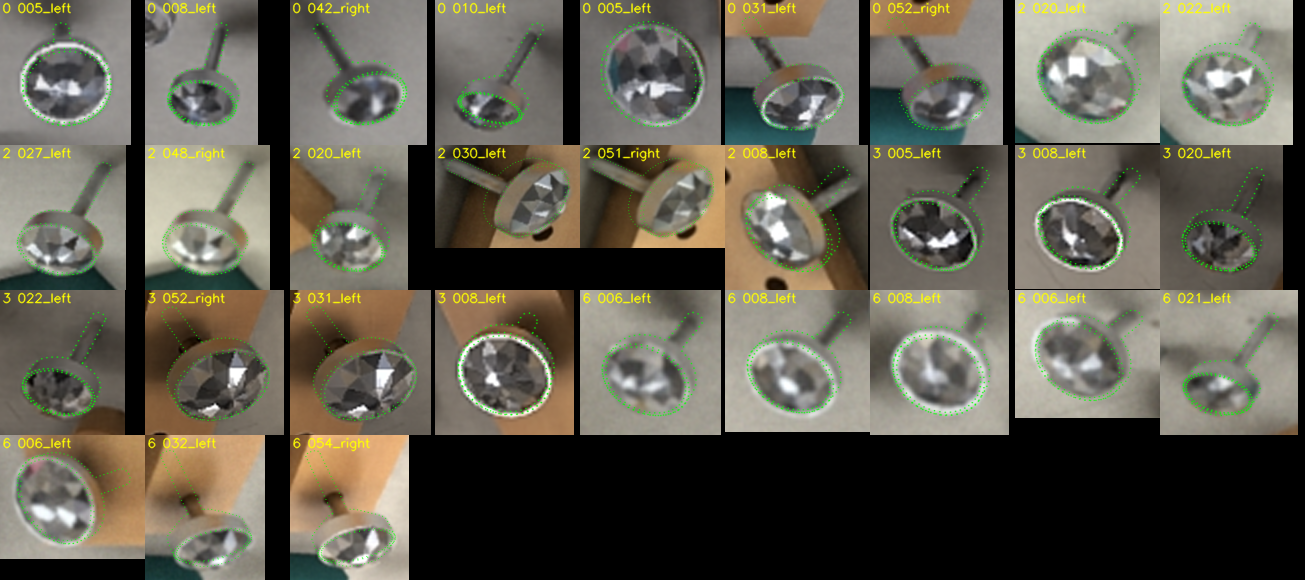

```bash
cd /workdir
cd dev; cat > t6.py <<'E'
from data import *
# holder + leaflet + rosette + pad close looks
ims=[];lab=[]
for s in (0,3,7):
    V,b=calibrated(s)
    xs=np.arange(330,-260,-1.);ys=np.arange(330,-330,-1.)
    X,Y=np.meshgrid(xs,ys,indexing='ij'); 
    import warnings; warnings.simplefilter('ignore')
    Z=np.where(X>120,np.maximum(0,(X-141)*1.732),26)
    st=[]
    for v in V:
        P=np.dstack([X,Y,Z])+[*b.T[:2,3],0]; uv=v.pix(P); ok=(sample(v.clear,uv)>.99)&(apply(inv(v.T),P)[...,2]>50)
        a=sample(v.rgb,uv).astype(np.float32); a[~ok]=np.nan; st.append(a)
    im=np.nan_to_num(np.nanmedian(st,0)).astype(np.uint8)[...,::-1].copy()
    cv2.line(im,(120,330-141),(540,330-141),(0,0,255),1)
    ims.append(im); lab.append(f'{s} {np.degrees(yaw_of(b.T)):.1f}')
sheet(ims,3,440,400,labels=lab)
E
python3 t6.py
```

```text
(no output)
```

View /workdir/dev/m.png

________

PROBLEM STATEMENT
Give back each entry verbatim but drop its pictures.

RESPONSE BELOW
```bash
cd /workdir
cd dev; cat > t6.py <<'E'
from data import *
# holder + leaflet + rosette + pad close looks
ims=[];lab=[]
for s in (0,3,7):
    V,b=calibrated(s)
    xs=np.arange(330,-260,-1.);ys=np.arange(330,-330,-1.)
    X,Y=np.meshgrid(xs,ys,indexing='ij'); 
    import warnings; warnings.simplefilter('ignore')
    Z=np.where(X>120,np.maximum(0,(X-141)*1.732),26)
    st=[]
    for v in V:
        P=np.dstack([X,Y,Z])+[*b.T[:2,3],0]; uv=v.pix(P); ok=(sample(v.clear,uv)>.99)&(apply(inv(v.T),P)[...,2]>50)
        a=sample(v.rgb,uv).astype(np.float32); a[~ok]=np.nan; st.append(a)
    im=np.nan_to_num(np.nanmedian(st,0)).astype(np.uint8)[...,::-1].copy()
    cv2.line(im,(120,330-141),(540,330-141),(0,0,255),1)
    ims.append(im); lab.append(f'{s} {np.degrees(yaw_of(b.T)):.1f}')
sheet(ims,3,440,400,labels=lab)
E
python3 t6.py
```

```text
(no output)
```

View /workdir/dev/m.png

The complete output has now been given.